Este texto foi inicialmente concebido pela IA Generativa em função da transcrição de um vídeo do Dev Eficiente. Se preferir acompanhar por vídeo, é só dar o play.

Introdução

Servidores MCP se tornaram a maneira padronizada de expor APIs e funcionalidades para agentes de código como Claude Code, Cursor, Codex e outros. Mas existe uma discussão relevante no mercado sobre a complexidade que eles trazem. No fundo, em muitos casos, você está criando um wrapper da sua API que já existe para expor ela para o agente. E se existisse uma alternativa mais leve, que não exigisse criar um servidor novo em cima de algo que já funciona?

Neste post, mostro como usei a funcionalidade de Agent Skills do Claude Code para expor uma API REST existente para o agente, sem alterar nenhum código da API e sem construir um servidor MCP.

O contexto: MCP, complexidade e alternativas

Na Dev + Eficiente temos essa discussão internamente. Daniel Romero tem uma visão crítica de que o MCP nasceu inchado, trazendo complexidade desnecessária em cenários onde você já tem uma API funcionando. Do outro lado, existe o argumento de que o MCP é a maneira padrão de expor coisas para agentes, o que facilita a integração do ponto de vista de quem consome.

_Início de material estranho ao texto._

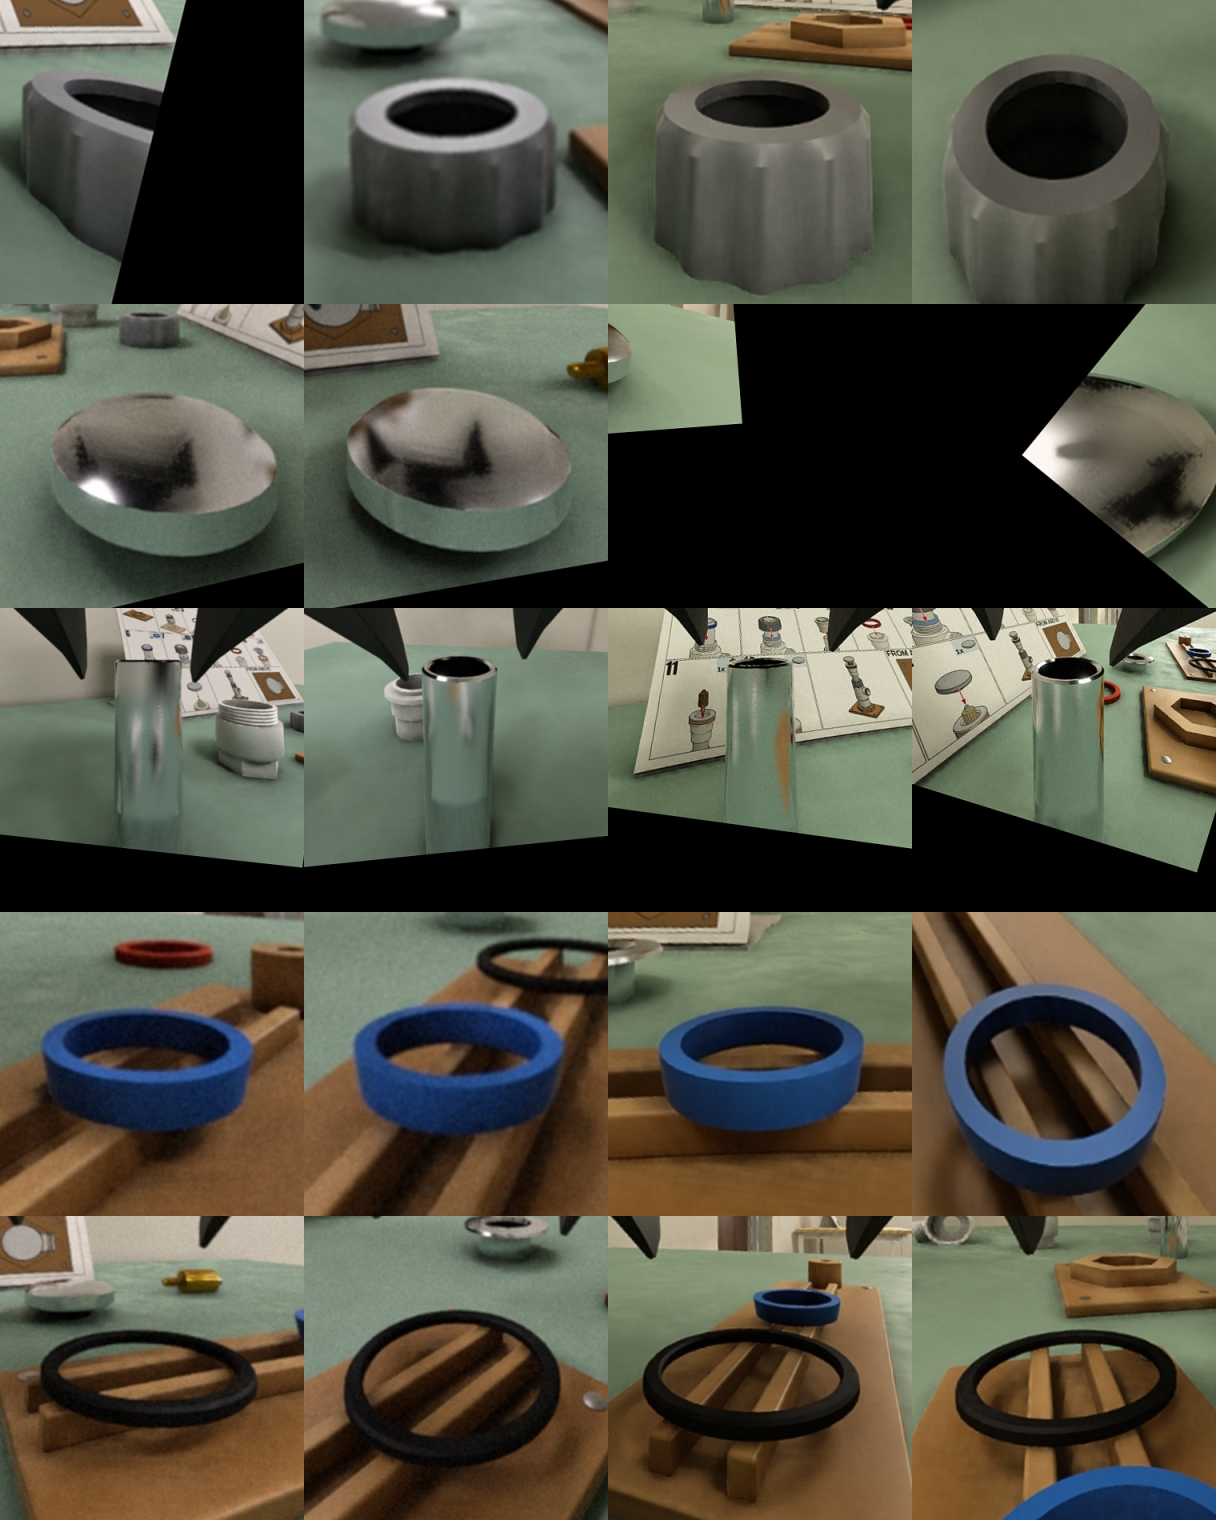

Existem alternativas mais leves surgindo, como o UTCP (Universal Tool Calling Protocol). Mas o caminho que explorei aqui foi diferente: usar a funcionalidade de Skills do Claude Code como ponte entre o agente e a API REST existente.

O que são Agent Skills

Agent Skills é uma funcionalidade do Claude Code que permite carregar instruções e scripts localmente. A própria Anthropic posiciona as Skills como algo mais local, que direciona o agente e pode inclusive orientar o consumo de serviços expostos via MCP ou qualquer outra fonte.

A estrutura é simples. Dentro da pasta .claude/skills/, você cria uma pasta com a sua skill contendo:

  • Um arquivo skill.md com nome, descrição e documentação dos endpoints
  • Scripts que o agente pode executar para consumir a API

Se você já criou uma tool para integrar com um agente, vai reconhecer a semelhança: a skill tem um nome e uma descrição que o LLM carrega no contexto. Quando você faz um pedido, o agente verifica se existe uma skill que pode ajudar a resolver e, se houver, carrega e executa.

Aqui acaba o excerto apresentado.